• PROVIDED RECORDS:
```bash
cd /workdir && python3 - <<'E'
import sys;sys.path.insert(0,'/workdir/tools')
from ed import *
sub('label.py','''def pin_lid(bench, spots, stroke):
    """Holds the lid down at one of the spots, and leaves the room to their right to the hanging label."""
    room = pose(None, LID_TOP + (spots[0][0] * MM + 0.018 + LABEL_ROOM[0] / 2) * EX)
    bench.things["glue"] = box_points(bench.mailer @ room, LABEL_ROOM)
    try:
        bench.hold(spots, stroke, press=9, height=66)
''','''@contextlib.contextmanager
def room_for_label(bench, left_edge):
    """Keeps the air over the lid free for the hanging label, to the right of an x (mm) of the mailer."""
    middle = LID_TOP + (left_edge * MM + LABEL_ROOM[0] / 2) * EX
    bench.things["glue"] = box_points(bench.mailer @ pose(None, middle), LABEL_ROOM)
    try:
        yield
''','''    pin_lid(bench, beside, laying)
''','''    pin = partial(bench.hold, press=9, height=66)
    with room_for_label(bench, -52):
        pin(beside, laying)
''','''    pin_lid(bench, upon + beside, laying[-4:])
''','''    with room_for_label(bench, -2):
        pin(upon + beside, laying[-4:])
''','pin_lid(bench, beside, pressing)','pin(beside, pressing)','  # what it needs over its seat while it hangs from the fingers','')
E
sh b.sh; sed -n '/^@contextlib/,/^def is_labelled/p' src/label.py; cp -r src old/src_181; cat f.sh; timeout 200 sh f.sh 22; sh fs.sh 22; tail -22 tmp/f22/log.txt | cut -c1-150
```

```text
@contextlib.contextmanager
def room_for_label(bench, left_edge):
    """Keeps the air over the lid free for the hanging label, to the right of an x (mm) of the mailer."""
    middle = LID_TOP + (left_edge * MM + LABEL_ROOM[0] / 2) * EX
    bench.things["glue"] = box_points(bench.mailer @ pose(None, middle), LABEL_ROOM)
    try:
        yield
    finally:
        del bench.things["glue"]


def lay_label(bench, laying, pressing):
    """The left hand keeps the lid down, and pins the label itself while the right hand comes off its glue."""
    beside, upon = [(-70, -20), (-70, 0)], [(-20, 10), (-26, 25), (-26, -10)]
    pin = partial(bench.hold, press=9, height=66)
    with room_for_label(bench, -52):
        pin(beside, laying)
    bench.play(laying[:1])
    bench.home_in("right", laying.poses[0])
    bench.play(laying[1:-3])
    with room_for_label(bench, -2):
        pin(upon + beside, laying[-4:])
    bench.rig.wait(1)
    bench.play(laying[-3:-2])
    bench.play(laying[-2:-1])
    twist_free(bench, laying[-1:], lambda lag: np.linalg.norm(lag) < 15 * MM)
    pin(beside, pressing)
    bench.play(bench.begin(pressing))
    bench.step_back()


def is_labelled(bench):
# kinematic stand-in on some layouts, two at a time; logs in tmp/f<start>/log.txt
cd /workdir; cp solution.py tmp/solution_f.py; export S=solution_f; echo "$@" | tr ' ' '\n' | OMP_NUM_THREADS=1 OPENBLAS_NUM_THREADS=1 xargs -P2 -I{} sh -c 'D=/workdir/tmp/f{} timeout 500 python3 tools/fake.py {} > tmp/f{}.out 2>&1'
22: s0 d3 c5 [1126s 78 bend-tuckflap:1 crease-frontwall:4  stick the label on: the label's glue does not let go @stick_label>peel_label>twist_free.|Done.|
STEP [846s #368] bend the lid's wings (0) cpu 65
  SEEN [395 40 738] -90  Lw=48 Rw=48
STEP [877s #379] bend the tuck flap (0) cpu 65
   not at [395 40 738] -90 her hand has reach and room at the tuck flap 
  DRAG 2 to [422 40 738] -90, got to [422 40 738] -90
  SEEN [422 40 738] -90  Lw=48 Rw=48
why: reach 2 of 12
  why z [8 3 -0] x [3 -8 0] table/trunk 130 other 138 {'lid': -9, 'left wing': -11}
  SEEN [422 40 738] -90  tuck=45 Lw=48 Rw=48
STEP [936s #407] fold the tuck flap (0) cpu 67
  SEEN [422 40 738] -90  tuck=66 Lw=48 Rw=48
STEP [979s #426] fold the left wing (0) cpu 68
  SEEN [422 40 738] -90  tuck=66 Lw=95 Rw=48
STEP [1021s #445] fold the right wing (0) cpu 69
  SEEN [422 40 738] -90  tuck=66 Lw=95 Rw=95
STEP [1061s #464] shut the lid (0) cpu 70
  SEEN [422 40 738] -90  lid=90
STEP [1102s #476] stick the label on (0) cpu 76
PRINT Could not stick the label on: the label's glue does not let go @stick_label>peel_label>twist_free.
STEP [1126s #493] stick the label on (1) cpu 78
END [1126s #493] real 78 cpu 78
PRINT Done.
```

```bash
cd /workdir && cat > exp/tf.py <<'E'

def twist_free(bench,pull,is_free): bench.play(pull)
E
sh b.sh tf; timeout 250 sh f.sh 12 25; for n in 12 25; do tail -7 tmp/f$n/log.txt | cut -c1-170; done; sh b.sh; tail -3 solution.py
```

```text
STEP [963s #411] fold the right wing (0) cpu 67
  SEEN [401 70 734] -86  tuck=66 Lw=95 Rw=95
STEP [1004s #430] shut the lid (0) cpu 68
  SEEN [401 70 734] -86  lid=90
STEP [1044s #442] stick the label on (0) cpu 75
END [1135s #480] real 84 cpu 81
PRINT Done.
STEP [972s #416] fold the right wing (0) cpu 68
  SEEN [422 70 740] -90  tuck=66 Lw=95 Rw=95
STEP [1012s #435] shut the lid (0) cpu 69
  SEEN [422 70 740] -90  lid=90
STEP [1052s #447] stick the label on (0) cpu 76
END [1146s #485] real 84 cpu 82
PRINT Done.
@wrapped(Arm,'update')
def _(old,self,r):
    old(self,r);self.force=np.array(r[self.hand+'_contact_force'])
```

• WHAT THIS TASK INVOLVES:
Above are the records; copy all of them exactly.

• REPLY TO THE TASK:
```bash
cd /workdir && python3 - <<'E'
import sys;sys.path.insert(0,'/workdir/tools')
from ed import *
sub('label.py','''def pin_lid(bench, spots, stroke):
    """Holds the lid down at one of the spots, and leaves the room to their right to the hanging label."""
    room = pose(None, LID_TOP + (spots[0][0] * MM + 0.018 + LABEL_ROOM[0] / 2) * EX)
    bench.things["glue"] = box_points(bench.mailer @ room, LABEL_ROOM)
    try:
        bench.hold(spots, stroke, press=9, height=66)
''','''@contextlib.contextmanager
def room_for_label(bench, left_edge):
    """Keeps the air over the lid free for the hanging label, to the right of an x (mm) of the mailer."""
    middle = LID_TOP + (left_edge * MM + LABEL_ROOM[0] / 2) * EX
    bench.things["glue"] = box_points(bench.mailer @ pose(None, middle), LABEL_ROOM)
    try:
        yield
''','''    pin_lid(bench, beside, laying)
''','''    pin = partial(bench.hold, press=9, height=66)
    with room_for_label(bench, -52):
        pin(beside, laying)
''','''    pin_lid(bench, upon + beside, laying[-4:])
''','''    with room_for_label(bench, -2):
        pin(upon + beside, laying[-4:])
''','pin_lid(bench, beside, pressing)','pin(beside, pressing)','  # what it needs over its seat while it hangs from the fingers','')
E
sh b.sh; sed -n '/^@contextlib/,/^def is_labelled/p' src/label.py; cp -r src old/src_181; cat f.sh; timeout 200 sh f.sh 22; sh fs.sh 22; tail -22 tmp/f22/log.txt | cut -c1-150
```

```text
@contextlib.contextmanager
def room_for_label(bench, left_edge):
    """Keeps the air over the lid free for the hanging label, to the right of an x (mm) of the mailer."""
    middle = LID_TOP + (left_edge * MM + LABEL_ROOM[0] / 2) * EX
    bench.things["glue"] = box_points(bench.mailer @ pose(None, middle), LABEL_ROOM)
    try:
        yield
    finally:
        del bench.things["glue"]


def lay_label(bench, laying, pressing):
    """The left hand keeps the lid down, and pins the label itself while the right hand comes off its glue."""
    beside, upon = [(-70, -20), (-70, 0)], [(-20, 10), (-26, 25), (-26, -10)]
    pin = partial(bench.hold, press=9, height=66)
    with room_for_label(bench, -52):
        pin(beside, laying)
    bench.play(laying[:1])
    bench.home_in("right", laying.poses[0])
    bench.play(laying[1:-3])
    with room_for_label(bench, -2):
        pin(upon + beside, laying[-4:])
    bench.rig.wait(1)
    bench.play(laying[-3:-2])
    bench.play(laying[-2:-1])
    twist_free(bench, laying[-1:], lambda lag: np.linalg.norm(lag) < 15 * MM)
    pin(beside, pressing)
    bench.play(bench.begin(pressing))
    bench.step_back()


def is_labelled(bench):
# kinematic stand-in on some layouts, two at a time; logs in tmp/f<start>/log.txt
cd /workdir; cp solution.py tmp/solution_f.py; export S=solution_f; echo "$@" | tr ' ' '\n' | OMP_NUM_THREADS=1 OPENBLAS_NUM_THREADS=1 xargs -P2 -I{} sh -c 'D=/workdir/tmp/f{} timeout 500 python3 tools/fake.py {} > tmp/f{}.out 2>&1'
22: s0 d3 c5 [1126s 78 bend-tuckflap:1 crease-frontwall:4  stick the label on: the label's glue does not let go @stick_label>peel_label>twist_free.|Done.|
STEP [846s #368] bend the lid's wings (0) cpu 65
  SEEN [395 40 738] -90  Lw=48 Rw=48
STEP [877s #379] bend the tuck flap (0) cpu 65
   not at [395 40 738] -90 her hand has reach and room at the tuck flap 
  DRAG 2 to [422 40 738] -90, got to [422 40 738] -90
  SEEN [422 40 738] -90  Lw=48 Rw=48
why: reach 2 of 12
  why z [8 3 -0] x [3 -8 0] table/trunk 130 other 138 {'lid': -9, 'left wing': -11}
  SEEN [422 40 738] -90  tuck=45 Lw=48 Rw=48
STEP [936s #407] fold the tuck flap (0) cpu 67
  SEEN [422 40 738] -90  tuck=66 Lw=48 Rw=48
STEP [979s #426] fold the left wing (0) cpu 68
  SEEN [422 40 738] -90  tuck=66 Lw=95 Rw=48
STEP [1021s #445] fold the right wing (0) cpu 69
  SEEN [422 40 738] -90  tuck=66 Lw=95 Rw=95
STEP [1061s #464] shut the lid (0) cpu 70
  SEEN [422 40 738] -90  lid=90
STEP [1102s #476] stick the label on (0) cpu 76
PRINT Could not stick the label on: the label's glue does not let go @stick_label>peel_label>twist_free.
STEP [1126s #493] stick the label on (1) cpu 78
END [1126s #493] real 78 cpu 78
PRINT Done.
```

```bash
cd /workdir && cat > exp/tf.py <<'E'

def twist_free(bench,pull,is_free): bench.play(pull)
E
sh b.sh tf; timeout 250 sh f.sh 12 25; for n in 12 25; do tail -7 tmp/f$n/log.txt | cut -c1-170; done; sh b.sh; tail -3 solution.py
```

```text
STEP [963s #411] fold the right wing (0) cpu 67
  SEEN [401 70 734] -86  tuck=66 Lw=95 Rw=95
STEP [1004s #430] shut the lid (0) cpu 68
  SEEN [401 70 734] -86  lid=90
STEP [1044s #442] stick the label on (0) cpu 75
END [1135s #480] real 84 cpu 81
PRINT Done.
STEP [972s #416] fold the right wing (0) cpu 68
  SEEN [422 70 740] -90  tuck=66 Lw=95 Rw=95
STEP [1012s #435] shut the lid (0) cpu 69
  SEEN [422 70 740] -90  lid=90
STEP [1052s #447] stick the label on (0) cpu 76
END [1146s #485] real 84 cpu 82
PRINT Done.
@wrapped(Arm,'update')
def _(old,self,r):
    old(self,r);self.force=np.array(r[self.hand+'_contact_force'])
```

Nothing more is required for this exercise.